La nostalgia dei Blancos non è mai andata via. Ed ora José Mourinho torna a far sul serio: in una intervista a Sportweek, lo Special One ha ripercorso i momenti più iconici della sua carriera e, oltre a soffermarsi sul legame con l’Inter del Triplete, ha ricordato soprattutto il momento in cui lasciò i nerazzurri per approdare al Real Madrid. Dopo la forte delusione stagionale dei Galacticos – che ora vedranno anche molto probabilmente il Barca trionfare per la vittoria del campionato proprio nello scontro diretto di domani al Camp Nou – l’attuale tecnico portoghese è diventata la figura più idonea, individuata dalla società, per ricompattare l’ambiente dopo le liti dei giocatori (Tchouameni-Valverde) e gli insuccessi di Arbeloa.
Real Madrid, cresce l’ipotesi ritorno
Dalla Spagna arrivano segnali sempre più concreti su un possibile ritorno di Mourinho al Real Madrid . Secondo le indiscrezioni provenienti da Madrid, il club avrebbe individuato nel tecnico portoghese il profilo ideale per ricostruire la squadra e ristabilire equilibrio nello spogliatoio dopo la rissa dei giorni precedenti.
Nei mesi scorsi il suo nome era stato accostato solo marginalmente ai Blancos, ma il quadro sarebbe cambiato rapidamente dopo i contatti avviati da Jorge Mendes con la dirigenza madridista. Al momento non esiste ancora un accordo definitivo, ma entrambe le parti sembrano intenzionate ad approfondire il discorso a fine stagione. Florentino Pérez vorrebbe capire se esistano le condizioni per una nuova convivenza dopo le tensioni vissute durante la prima esperienza di Mourinho sulla panchina del Bernabéu.

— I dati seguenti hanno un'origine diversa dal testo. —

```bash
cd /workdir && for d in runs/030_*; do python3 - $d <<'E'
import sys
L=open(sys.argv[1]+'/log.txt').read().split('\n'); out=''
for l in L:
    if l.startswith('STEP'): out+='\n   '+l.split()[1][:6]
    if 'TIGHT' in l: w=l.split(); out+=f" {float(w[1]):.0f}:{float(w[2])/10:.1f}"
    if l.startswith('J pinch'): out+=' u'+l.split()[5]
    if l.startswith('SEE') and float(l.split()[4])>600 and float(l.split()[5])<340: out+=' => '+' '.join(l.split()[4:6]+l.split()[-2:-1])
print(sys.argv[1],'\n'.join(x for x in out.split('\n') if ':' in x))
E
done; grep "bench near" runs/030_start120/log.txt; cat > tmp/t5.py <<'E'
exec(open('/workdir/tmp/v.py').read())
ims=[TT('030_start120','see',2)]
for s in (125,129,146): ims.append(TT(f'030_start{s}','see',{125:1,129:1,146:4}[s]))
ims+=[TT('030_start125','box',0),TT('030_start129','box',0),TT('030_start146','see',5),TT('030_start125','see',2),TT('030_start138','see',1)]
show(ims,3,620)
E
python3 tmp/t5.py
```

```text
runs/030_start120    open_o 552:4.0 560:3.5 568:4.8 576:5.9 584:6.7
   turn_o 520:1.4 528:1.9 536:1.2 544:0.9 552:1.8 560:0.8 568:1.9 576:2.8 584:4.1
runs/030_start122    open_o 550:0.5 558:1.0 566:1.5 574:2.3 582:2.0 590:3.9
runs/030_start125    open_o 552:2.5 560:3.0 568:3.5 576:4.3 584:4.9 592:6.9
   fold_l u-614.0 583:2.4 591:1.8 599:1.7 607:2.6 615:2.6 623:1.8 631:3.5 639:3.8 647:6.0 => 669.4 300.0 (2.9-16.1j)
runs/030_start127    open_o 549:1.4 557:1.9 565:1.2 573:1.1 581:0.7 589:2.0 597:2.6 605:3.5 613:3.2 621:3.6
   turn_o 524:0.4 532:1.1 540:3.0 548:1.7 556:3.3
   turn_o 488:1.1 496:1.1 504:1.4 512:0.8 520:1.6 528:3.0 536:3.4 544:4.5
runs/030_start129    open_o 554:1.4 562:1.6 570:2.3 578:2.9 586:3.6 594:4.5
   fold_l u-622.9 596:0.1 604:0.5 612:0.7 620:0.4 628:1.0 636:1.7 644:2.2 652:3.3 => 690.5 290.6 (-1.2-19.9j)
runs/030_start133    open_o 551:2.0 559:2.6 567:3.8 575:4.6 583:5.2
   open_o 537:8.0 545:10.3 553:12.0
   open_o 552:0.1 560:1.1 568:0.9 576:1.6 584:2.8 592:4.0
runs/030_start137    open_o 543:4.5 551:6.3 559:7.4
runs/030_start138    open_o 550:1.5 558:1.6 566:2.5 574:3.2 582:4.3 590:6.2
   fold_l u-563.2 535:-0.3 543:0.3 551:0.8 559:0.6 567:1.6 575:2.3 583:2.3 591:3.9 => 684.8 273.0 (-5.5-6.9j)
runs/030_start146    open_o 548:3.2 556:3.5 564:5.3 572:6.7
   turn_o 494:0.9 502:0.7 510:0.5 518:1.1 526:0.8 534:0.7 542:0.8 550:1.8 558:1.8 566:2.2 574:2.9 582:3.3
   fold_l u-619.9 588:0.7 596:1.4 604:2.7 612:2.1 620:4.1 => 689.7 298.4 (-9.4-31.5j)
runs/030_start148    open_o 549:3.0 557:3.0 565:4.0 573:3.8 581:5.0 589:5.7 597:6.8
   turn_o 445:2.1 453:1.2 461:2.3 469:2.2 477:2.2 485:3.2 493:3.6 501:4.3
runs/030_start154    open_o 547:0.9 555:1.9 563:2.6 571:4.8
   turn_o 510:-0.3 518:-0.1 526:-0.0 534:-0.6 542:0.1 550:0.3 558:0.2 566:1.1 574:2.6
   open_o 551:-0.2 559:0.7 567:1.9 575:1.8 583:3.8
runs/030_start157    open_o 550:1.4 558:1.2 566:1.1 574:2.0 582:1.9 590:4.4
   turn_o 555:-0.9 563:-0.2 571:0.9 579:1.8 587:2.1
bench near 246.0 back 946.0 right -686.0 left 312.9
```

Il Benfica prepara il dopo Mourinho
In Portogallo, intanto, cresce la convinzione che l’ addio di Mourinho al Benfica sia ormai uno scenario concreto. Il club di Lisbona starebbe già valutando alcuni possibili sostituti, con Marco Silva indicato come il candidato principale.
Come sostituto di Mourinho, piace l’attuale tecnico del Fulham, Marco Silva, per il suo stile offensivo e per i risultati ottenuti in Premier League, ma il Benfica dovrà fare attenzione alla concorrenza di altri club inglesi interessati all’allenatore portoghese. La clausola rescissoria di Mourinho sarebbe fissata a 3 milioni di euro , una cifra ritenuta sostenibile dal Real Madrid per tentare l’operazione che potrebbe riportare lo Special One al Santiago Bernabéu.
Il ricordo dell’Inter del Triplete
Nell’intervista, Mourinho (che sminuisce l’impresa di Chivu e dice di preferire il suo Milito a Lauatro) non ha poi nascosto quanto sia stato difficile lasciare Milano dopo aver conquistato tutto nel 2010. “ La scelta più difficile della mia carriera. Ma è una cosa che rifarei perché avevo appena vinto la Champions dopo Coppa Italia e Scudetto e poi sono andato al Real Madrid”.